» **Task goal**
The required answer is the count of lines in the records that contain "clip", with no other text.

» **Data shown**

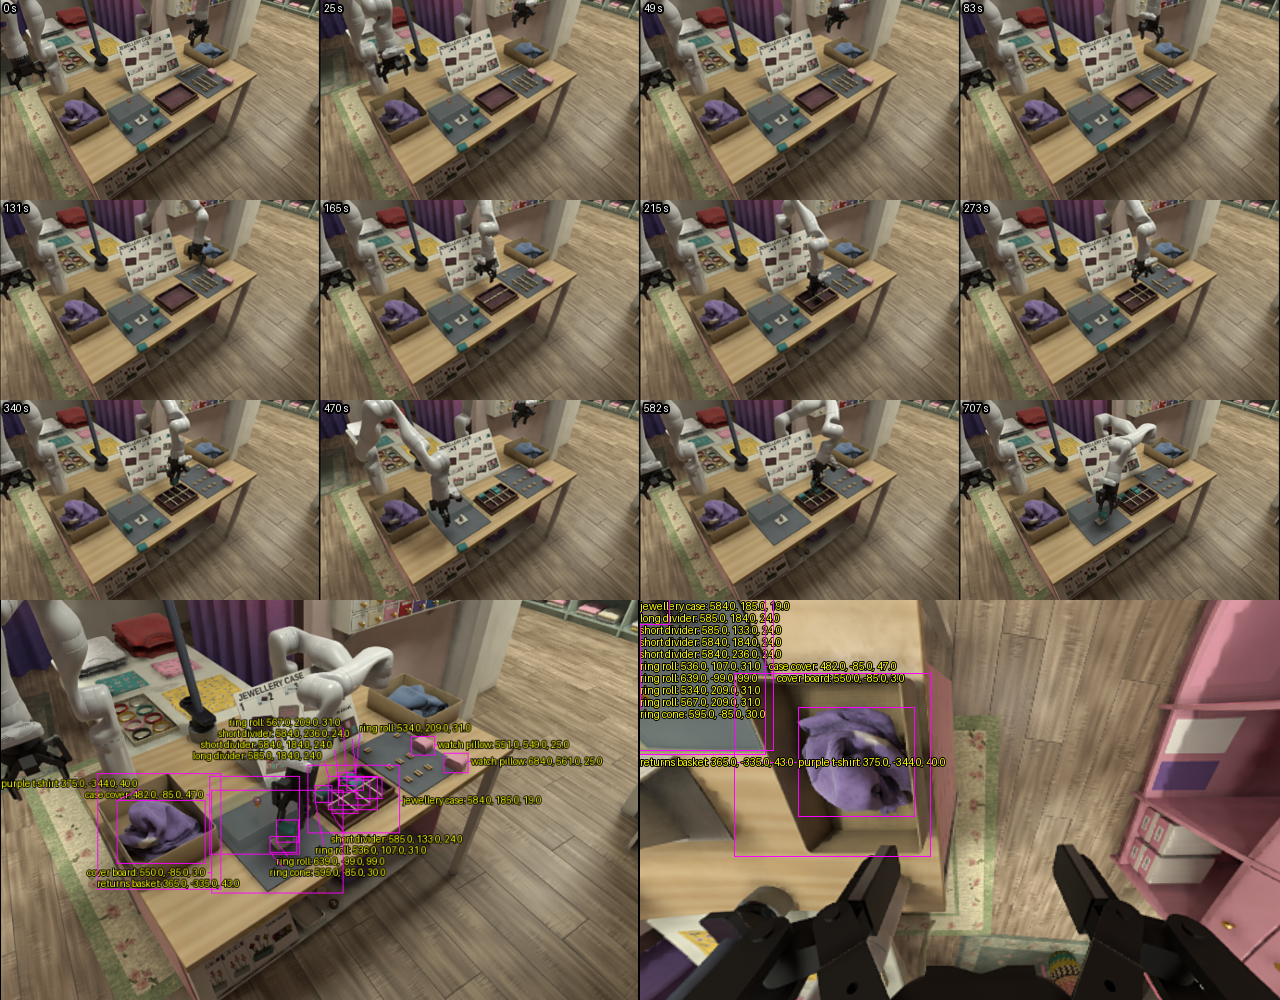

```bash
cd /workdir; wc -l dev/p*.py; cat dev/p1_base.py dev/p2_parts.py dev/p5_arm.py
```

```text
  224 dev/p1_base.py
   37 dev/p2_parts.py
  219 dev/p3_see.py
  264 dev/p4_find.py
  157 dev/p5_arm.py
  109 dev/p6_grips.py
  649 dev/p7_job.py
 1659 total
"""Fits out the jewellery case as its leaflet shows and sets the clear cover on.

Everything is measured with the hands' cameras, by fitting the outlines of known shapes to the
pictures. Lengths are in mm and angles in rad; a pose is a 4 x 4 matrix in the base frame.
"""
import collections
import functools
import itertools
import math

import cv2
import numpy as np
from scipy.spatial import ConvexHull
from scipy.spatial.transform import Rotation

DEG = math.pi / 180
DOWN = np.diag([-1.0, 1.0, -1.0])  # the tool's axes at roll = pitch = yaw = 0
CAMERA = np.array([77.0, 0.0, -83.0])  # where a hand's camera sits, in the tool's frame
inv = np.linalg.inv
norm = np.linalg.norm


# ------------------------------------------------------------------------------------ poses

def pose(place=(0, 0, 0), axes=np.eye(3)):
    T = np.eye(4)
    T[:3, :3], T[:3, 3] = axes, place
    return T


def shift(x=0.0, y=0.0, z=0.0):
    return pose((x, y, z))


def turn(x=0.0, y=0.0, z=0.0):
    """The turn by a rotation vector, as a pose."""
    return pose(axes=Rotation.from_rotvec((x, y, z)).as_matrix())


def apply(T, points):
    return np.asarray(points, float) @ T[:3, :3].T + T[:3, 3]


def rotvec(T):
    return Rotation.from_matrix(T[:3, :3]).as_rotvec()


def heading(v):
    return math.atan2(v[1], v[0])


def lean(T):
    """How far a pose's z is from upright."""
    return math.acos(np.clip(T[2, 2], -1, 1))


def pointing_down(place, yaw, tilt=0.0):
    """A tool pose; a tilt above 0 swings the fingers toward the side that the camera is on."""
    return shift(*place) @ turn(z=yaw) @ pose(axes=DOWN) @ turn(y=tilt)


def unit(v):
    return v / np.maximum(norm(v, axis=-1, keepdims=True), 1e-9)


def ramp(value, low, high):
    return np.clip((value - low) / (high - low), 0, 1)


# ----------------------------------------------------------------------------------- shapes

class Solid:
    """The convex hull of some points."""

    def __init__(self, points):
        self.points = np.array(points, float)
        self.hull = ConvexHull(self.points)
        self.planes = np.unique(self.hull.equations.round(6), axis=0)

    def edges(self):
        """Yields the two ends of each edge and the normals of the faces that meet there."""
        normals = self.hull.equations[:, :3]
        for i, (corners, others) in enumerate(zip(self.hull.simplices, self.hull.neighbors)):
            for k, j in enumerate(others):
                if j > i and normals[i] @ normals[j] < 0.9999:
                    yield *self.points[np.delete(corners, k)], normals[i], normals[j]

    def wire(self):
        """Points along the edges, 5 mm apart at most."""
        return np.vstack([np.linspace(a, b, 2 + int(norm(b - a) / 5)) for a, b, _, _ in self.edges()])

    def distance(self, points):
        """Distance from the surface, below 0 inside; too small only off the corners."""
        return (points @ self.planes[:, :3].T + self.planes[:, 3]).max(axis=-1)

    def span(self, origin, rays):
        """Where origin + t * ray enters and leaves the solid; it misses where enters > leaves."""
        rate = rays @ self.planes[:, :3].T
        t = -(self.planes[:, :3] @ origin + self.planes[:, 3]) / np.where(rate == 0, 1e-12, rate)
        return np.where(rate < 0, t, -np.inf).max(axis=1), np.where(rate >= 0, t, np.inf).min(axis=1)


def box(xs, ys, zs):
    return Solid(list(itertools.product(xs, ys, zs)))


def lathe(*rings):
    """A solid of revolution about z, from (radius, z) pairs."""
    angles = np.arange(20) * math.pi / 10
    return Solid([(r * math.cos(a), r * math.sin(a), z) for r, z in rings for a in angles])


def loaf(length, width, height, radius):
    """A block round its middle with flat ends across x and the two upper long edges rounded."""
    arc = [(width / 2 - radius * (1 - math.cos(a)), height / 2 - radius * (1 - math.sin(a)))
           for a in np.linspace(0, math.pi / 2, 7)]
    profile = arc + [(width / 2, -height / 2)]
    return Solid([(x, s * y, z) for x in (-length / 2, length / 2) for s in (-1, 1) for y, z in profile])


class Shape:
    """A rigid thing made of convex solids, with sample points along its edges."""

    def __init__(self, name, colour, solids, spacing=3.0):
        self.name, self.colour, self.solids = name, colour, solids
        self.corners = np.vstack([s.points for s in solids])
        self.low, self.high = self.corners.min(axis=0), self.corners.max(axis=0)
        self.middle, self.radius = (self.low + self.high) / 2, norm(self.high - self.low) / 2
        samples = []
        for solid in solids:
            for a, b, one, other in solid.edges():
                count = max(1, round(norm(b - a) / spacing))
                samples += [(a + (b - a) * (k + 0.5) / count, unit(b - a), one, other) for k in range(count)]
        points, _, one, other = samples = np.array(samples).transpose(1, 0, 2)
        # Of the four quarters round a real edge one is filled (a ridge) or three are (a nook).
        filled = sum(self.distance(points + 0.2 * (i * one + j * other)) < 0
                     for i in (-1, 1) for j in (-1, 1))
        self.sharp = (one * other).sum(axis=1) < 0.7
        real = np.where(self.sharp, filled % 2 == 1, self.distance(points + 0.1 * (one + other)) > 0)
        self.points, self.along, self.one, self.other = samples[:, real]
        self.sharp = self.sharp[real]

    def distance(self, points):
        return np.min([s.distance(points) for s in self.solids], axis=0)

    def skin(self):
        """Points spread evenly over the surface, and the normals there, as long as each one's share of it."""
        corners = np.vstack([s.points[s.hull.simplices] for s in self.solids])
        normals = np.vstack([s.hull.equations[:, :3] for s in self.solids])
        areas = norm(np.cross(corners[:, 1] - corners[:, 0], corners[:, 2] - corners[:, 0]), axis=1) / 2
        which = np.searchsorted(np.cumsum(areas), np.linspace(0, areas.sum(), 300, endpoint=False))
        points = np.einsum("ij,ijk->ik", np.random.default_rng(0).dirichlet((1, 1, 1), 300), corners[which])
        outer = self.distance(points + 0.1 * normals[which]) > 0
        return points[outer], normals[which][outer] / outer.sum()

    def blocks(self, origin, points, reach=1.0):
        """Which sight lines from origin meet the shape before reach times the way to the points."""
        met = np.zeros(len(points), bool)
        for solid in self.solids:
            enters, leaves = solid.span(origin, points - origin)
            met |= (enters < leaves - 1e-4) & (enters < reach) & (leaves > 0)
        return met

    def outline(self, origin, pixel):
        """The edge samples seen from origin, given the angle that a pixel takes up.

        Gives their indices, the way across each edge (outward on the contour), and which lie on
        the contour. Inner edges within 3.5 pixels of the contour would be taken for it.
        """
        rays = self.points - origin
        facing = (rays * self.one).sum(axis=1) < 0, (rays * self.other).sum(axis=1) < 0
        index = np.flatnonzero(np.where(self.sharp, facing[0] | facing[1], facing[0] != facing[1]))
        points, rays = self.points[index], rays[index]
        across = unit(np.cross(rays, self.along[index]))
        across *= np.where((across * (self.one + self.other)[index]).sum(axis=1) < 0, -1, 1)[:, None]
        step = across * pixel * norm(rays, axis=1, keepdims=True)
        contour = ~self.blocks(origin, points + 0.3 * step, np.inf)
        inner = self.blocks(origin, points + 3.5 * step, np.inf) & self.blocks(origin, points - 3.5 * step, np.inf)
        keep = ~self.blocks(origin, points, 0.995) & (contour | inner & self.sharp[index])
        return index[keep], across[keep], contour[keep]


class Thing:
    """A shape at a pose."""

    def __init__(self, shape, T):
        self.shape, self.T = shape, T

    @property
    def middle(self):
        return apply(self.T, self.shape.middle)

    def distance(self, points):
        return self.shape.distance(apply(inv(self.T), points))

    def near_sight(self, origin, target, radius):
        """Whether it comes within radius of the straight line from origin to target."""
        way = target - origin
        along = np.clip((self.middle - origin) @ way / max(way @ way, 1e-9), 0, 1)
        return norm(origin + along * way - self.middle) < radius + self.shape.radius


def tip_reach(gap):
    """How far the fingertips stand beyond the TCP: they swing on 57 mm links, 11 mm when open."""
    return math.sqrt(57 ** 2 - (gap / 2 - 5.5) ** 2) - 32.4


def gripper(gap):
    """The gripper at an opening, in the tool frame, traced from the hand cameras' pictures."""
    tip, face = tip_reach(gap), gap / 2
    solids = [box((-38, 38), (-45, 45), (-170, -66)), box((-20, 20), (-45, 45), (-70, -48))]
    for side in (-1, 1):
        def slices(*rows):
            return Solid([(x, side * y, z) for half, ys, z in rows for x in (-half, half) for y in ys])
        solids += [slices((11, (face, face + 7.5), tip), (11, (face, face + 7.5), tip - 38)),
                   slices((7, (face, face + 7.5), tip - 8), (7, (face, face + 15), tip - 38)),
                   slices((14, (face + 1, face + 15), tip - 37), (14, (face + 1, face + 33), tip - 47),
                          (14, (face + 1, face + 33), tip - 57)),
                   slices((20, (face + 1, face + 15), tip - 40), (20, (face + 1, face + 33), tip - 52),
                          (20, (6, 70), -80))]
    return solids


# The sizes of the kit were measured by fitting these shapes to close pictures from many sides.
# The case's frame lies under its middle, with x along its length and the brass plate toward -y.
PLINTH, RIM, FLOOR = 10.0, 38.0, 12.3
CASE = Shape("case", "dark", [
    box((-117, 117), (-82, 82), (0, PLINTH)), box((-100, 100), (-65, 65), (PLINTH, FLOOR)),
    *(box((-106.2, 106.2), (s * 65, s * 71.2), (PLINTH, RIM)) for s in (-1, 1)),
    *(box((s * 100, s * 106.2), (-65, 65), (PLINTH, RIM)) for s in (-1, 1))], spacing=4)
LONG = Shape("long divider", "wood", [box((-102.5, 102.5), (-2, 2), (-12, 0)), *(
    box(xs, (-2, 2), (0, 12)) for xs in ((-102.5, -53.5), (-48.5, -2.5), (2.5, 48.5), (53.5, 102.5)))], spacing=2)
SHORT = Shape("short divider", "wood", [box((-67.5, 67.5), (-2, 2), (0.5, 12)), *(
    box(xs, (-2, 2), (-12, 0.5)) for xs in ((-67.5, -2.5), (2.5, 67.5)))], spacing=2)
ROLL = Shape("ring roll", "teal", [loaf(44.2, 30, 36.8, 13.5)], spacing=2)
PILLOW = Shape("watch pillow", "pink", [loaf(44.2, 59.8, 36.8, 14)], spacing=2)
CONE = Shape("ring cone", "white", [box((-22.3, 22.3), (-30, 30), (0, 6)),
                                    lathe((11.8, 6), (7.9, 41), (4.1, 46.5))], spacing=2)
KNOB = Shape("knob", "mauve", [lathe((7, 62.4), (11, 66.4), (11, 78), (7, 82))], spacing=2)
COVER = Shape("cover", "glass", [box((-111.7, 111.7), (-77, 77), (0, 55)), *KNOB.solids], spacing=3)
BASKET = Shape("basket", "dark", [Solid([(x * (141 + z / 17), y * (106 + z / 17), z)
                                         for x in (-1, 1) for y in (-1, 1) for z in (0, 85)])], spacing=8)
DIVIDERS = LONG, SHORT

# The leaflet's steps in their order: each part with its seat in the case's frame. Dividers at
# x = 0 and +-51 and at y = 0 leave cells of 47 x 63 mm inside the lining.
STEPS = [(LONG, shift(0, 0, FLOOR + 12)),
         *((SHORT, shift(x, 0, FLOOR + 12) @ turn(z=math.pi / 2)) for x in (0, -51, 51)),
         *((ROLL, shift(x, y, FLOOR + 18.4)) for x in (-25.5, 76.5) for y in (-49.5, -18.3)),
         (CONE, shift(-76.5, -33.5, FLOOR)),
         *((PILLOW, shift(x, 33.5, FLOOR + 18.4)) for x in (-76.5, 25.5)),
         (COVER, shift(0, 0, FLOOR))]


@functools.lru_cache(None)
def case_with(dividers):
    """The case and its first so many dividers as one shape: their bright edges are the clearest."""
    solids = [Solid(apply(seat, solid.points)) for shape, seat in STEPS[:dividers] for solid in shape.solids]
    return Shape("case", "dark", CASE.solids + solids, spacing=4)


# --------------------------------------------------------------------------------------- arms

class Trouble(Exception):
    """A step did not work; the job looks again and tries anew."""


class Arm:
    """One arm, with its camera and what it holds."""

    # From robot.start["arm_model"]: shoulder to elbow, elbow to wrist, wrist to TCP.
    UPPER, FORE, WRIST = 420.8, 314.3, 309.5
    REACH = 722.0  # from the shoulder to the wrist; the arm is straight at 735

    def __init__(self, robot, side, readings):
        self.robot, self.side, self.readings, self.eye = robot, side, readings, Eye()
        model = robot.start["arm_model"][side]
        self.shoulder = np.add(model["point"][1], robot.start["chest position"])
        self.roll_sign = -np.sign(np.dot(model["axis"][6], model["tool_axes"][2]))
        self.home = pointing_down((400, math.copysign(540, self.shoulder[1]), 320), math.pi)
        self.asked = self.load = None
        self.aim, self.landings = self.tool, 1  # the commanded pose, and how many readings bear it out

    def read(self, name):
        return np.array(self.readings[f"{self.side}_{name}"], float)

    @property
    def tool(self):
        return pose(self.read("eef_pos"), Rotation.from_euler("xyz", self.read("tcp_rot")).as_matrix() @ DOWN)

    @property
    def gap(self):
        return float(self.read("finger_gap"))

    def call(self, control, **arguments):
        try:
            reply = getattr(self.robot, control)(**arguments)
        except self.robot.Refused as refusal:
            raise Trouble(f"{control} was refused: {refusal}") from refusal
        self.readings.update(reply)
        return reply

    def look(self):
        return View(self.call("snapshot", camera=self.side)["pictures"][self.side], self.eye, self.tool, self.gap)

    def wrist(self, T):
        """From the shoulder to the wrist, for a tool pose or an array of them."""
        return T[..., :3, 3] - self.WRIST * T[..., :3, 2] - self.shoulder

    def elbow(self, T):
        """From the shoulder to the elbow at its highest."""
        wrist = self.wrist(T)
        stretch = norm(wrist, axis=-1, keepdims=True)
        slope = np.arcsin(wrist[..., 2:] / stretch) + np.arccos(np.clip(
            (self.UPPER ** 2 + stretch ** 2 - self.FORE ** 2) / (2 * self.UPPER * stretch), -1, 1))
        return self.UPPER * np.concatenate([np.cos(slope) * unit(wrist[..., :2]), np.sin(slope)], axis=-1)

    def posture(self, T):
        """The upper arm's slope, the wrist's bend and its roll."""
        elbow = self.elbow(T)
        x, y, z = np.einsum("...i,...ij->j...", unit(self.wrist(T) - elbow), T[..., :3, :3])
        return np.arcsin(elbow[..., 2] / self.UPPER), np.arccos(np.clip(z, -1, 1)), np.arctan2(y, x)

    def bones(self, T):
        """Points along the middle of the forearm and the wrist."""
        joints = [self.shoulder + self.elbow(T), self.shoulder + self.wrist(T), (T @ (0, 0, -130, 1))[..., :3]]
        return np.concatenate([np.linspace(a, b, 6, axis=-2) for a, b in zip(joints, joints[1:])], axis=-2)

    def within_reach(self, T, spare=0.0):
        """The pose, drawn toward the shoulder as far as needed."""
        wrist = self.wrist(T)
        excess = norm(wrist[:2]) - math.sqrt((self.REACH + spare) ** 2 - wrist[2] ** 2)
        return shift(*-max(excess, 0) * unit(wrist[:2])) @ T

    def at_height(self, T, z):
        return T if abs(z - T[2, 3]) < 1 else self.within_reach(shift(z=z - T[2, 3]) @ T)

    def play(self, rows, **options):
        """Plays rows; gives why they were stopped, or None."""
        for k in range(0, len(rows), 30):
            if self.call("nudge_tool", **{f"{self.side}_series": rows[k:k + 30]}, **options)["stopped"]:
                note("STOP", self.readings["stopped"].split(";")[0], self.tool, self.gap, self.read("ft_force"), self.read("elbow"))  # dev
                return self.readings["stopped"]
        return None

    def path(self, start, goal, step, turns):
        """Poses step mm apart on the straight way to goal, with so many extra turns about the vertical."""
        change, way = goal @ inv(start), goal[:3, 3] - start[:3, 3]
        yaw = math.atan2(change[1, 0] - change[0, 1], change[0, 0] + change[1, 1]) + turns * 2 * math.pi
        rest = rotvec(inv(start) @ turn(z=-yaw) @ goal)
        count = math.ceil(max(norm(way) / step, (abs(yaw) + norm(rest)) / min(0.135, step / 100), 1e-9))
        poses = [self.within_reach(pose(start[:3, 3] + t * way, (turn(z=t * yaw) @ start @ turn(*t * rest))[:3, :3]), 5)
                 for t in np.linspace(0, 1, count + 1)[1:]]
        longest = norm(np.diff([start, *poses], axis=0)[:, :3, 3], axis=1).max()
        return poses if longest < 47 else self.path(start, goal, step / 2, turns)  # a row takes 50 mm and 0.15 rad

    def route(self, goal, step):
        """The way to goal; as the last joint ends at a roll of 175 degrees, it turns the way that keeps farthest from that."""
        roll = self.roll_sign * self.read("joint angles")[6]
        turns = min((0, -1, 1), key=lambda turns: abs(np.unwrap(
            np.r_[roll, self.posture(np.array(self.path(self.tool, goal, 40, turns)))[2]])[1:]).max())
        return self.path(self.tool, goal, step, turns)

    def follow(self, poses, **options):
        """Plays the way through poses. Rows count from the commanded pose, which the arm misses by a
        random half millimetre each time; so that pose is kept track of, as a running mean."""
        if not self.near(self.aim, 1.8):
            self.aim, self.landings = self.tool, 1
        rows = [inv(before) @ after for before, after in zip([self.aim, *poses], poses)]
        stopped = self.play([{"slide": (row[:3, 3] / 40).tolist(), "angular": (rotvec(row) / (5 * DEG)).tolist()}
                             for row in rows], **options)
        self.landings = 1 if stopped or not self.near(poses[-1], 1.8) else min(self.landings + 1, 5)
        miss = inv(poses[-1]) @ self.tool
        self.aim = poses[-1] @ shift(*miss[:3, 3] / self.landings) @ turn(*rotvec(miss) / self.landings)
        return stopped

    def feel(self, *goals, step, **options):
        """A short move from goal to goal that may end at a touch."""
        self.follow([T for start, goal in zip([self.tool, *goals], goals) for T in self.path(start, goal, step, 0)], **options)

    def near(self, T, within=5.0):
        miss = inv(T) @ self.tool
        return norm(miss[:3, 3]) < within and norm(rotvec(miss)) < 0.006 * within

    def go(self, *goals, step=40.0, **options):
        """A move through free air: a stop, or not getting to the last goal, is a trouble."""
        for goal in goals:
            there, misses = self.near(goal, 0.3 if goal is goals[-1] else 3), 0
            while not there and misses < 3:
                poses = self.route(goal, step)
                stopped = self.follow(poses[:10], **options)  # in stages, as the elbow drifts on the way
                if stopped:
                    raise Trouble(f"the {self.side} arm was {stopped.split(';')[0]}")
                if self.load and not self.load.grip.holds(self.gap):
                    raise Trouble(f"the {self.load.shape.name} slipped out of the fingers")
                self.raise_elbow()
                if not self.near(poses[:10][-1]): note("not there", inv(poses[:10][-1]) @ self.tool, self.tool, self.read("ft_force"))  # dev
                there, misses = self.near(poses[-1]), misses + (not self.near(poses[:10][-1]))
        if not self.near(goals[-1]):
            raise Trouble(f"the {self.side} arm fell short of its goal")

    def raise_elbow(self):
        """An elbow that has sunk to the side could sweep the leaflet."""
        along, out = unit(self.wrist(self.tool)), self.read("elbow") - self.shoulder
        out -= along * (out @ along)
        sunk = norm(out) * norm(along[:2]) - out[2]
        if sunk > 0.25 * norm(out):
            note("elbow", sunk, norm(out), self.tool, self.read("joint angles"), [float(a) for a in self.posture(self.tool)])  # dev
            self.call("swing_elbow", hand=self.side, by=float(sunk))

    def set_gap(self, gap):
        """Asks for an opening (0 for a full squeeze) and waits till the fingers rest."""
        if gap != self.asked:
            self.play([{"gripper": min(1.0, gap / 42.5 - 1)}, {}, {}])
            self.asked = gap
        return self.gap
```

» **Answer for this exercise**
5